続々・調慾・本文紹介




『須賀さん、大丈夫ですか……?』
 いつものように少し頭の弱いメールを送ってから十数分後。ホテルで風呂上りのビールをちびちび飲んでいたところに久保井君からの着信があって、酔いもあったせいか俺は繕うことなく言葉を吐き出していた。
「え? 俺? 大丈夫か大丈夫じゃないかって聞かれたら、大丈夫じゃないかな。久保井君とセックスしたくてしたくて気が狂いそうだもん。半分狂ってる気がするもん」
『────』
 心配して電話してきてくれただろう相手にここまでぶっちゃけていいのかって頭の片隅では思ってたけど、それ以上に欲が膨れ上がってた。多分久保井君は精神的な心配をしてくれてたんだろうけど、俺自身が癒されたかったのは精神より肉体だった、だからこそ口から出てきたのはセクハラまがいの発言になったんだろう(最低だな……)。
「ねえ久保井君はどうしてる? 俺のこと思ってしてくれてるんだよね? お尻の寂しいのはどうやって慰めてるの?」
『すっ、須賀さんっ!?』
「ぶっちゃけ俺オナホ買ってきて使ったんだけど、あれじゃ全然気持ち良くないの。久保井君の可愛いアナルに挿れないとイケなくなっちゃってるみたいなんだよ。久保井君は? バイブとか使ってる?」
『っ、そんなの買うわけないじゃないですかっ! ……お、お尻は、触ってないですから』
「え? してないの? なんだっけ、アナニ──」
『どこで覚えてきたんですかそんな言葉! ──俺だって須賀さんのじゃなきゃ満足できないだろうってわかってるんで……下手に自分で弄って気持ちよくなれないくらいなら、しないほうがいいと思って。だからしてないだけです』
 俺のセクハラ発言に怒ったような素振りは見せつつ、それでも正直に答えてくれる久保井君は本当にいい子だ。そして実に健気で可愛い。
「そっか、久保井君の可愛いアナルちゃんにも随分我慢させちゃってるんだね、ごめんね」
『だからそういうことを言わないでくださいってばっ』
「お詫びにこれから俺とテレフォンセックスしない?」
 ──何度も言うが、このときの俺の精神状態は限界ギリギリだった。性的な欲求不満が高じて彼への配慮なんてものはまるで考える余裕がなくて、気づいたら超ド直球な誘い文句が口から出ていたんだ。
『は? え、なんですって?』
「久保井君、今どんなカッコしてるの?」
『かっこ……普通にスウェットですけど、』
「俺はね、ホテル備えつけの寝巻き着てるんだ。病院着みたいなアレ」
『ああ、確かに病院着っぽいですよね、あれ』
「それの紐を解いて──ベッドの上で寝っ転がってる。どんなふうになってるか想像できる?」
『え……下着が見えてるってことですか?』
「ピンポーン。ちなみに上は何も来てないからパンツだけ〜」
 彼と話しながらベッドに移動していた俺はベッドに寝転がりながら寝具の紐を解いて左右に開いていた。さっき風呂から出たあとちょっと暑かったから、寒くなったら着ればいいかと何も着なかったんだけど──薄っぺらい胸板は久保井君のそれにはまだまだ遠く及ばない。ジム通いの成果が出るのはいつのことになるのやら……。

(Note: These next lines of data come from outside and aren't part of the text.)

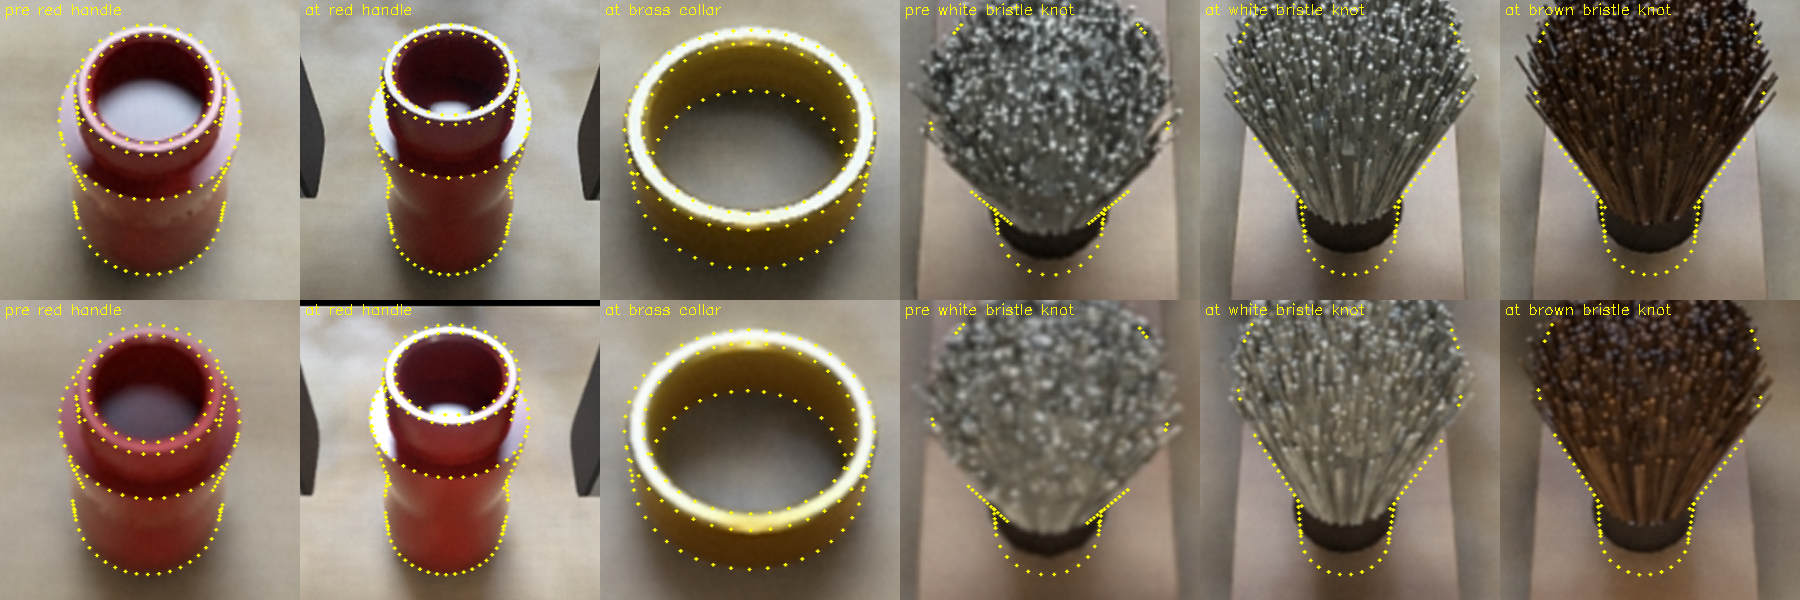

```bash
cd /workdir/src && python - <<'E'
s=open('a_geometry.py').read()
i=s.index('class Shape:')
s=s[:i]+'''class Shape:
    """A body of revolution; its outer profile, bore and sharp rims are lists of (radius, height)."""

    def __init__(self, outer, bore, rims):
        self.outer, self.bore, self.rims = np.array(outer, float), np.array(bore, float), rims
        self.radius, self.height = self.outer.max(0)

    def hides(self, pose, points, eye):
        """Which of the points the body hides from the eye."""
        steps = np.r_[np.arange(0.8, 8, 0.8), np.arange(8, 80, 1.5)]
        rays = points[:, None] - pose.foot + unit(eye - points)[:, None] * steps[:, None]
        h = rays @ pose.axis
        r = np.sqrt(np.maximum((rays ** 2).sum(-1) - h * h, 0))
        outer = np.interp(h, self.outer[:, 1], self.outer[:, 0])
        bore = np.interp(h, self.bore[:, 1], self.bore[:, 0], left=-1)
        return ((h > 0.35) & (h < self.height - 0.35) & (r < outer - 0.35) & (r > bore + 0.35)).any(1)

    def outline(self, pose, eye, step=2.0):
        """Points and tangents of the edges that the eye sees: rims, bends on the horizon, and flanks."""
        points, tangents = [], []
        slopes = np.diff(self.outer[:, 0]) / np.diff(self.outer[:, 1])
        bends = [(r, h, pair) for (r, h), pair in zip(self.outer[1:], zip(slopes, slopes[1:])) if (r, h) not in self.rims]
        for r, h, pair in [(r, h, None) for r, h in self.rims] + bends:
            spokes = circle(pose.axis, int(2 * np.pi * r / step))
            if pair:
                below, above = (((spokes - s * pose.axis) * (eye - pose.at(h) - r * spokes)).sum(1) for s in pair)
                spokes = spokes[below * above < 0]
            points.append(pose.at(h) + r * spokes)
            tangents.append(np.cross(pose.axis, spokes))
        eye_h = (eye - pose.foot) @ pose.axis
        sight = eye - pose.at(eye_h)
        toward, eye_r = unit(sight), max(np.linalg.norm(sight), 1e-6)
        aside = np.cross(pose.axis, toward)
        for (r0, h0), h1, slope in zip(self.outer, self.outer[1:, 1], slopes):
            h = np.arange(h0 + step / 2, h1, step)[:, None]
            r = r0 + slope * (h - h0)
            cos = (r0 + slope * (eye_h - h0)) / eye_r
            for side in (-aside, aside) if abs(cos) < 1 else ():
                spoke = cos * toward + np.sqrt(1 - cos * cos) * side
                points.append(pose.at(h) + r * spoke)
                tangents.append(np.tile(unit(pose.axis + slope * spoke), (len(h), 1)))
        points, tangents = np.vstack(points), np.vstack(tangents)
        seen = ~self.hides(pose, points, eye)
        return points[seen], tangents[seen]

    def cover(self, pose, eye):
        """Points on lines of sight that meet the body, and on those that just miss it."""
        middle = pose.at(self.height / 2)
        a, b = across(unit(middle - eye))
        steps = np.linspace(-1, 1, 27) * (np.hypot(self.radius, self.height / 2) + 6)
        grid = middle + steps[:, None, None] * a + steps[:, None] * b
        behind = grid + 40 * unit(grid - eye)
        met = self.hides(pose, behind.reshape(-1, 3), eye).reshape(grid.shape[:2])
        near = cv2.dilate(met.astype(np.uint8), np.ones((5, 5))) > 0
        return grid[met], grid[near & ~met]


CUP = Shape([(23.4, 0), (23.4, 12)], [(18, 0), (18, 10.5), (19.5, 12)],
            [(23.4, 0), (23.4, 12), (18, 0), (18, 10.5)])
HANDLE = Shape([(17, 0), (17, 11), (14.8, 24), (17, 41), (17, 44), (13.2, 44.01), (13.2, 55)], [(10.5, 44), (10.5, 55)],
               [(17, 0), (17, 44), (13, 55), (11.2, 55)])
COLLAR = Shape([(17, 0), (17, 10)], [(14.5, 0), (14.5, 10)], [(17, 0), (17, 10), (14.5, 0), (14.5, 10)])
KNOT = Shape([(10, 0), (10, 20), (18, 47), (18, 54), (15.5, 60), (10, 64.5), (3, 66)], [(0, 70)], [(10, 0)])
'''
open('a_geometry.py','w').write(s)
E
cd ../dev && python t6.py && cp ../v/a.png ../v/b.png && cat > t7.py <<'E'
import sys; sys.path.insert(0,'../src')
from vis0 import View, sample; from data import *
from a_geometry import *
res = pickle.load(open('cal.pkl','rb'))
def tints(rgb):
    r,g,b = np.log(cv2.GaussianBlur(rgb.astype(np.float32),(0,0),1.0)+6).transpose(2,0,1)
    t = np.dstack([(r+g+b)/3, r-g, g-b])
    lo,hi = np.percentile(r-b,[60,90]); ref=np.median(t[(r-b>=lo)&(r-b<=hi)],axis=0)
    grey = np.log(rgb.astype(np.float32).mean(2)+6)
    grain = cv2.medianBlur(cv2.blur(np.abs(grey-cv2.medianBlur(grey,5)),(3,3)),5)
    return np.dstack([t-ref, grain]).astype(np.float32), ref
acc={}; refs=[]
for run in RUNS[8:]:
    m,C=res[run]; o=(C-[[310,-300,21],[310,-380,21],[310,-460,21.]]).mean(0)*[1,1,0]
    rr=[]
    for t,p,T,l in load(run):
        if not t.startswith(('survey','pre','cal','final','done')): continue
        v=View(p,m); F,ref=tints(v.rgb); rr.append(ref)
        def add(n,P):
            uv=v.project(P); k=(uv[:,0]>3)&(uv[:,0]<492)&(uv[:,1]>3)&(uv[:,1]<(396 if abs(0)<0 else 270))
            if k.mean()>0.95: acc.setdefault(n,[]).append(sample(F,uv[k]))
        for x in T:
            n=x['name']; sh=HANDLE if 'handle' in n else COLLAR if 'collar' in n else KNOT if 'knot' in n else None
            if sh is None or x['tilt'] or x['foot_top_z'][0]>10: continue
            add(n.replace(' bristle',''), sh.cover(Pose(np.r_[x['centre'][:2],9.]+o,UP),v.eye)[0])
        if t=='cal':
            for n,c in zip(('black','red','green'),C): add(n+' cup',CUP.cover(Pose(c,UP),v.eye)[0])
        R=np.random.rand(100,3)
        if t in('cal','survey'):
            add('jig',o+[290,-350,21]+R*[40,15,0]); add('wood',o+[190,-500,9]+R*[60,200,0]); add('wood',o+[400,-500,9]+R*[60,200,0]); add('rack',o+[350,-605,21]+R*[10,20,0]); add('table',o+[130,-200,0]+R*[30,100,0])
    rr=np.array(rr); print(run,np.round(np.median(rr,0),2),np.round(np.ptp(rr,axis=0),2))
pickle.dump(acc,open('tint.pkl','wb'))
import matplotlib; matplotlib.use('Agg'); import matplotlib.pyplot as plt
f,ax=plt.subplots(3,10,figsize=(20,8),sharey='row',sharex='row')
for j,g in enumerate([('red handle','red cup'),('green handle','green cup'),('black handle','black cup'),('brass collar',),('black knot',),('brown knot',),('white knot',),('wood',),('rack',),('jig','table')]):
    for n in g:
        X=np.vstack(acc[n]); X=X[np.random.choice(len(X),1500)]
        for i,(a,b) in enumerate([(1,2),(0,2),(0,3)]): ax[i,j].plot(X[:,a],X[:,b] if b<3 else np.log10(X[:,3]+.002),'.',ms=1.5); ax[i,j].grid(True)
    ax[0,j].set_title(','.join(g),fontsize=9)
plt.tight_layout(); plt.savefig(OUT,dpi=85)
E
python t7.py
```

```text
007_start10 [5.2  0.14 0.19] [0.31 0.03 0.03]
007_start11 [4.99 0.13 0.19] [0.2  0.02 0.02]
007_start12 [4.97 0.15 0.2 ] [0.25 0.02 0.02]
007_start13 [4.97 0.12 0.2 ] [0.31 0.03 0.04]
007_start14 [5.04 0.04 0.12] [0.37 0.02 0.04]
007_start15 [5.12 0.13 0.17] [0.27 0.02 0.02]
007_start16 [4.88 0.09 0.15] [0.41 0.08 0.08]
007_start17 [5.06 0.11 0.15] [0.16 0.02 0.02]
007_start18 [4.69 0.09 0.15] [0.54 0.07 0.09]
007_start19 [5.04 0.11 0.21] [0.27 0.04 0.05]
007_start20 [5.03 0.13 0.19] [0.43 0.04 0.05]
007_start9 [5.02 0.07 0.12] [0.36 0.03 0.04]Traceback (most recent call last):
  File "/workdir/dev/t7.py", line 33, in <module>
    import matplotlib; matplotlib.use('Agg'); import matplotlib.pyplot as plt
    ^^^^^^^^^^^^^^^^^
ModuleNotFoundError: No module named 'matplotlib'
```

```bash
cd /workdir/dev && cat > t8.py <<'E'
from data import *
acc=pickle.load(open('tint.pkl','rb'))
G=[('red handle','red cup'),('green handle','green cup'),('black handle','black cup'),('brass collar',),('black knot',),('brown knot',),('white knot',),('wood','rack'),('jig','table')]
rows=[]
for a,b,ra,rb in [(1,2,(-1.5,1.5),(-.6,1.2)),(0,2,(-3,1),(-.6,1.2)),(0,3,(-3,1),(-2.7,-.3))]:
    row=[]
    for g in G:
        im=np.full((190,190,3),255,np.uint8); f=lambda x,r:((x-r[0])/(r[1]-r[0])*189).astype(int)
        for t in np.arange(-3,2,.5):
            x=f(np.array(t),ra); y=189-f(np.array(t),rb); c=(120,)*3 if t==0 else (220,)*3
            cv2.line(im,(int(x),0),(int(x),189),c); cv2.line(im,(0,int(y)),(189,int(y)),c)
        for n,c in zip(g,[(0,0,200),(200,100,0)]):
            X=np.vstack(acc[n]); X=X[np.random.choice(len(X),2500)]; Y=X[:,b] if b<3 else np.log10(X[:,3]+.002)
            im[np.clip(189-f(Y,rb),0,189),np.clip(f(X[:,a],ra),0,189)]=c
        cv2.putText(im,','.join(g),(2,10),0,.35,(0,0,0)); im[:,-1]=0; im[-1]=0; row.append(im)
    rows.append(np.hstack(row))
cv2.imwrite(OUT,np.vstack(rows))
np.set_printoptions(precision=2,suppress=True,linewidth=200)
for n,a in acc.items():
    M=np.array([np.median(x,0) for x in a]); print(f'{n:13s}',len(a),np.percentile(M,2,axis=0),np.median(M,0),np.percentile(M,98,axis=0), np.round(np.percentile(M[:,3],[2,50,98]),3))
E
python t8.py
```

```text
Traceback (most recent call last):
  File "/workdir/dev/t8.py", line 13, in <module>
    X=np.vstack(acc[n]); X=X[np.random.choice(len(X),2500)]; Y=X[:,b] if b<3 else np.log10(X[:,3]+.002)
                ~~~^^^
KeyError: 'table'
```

「久保井君はリビングにいるんだよね? ちゃんとエアコンついてる?」
『あ、はい』
「じゃあちょっと上脱いでみようか。んで脱いだらソファに寝転がってみて」
『え? えっ?』
「ほら、脱いじゃって。ガパーって」
 それきり無言を貫いていると、戸惑った声を上げていた久保井君は意味がわからないながらも俺の言う通りにしてくれたらしい。しばらくガサゴソと音がしたあとに『脱ぎましたけど……』と声が返ってきた。素直な久保井君ホント可愛すぎだろ。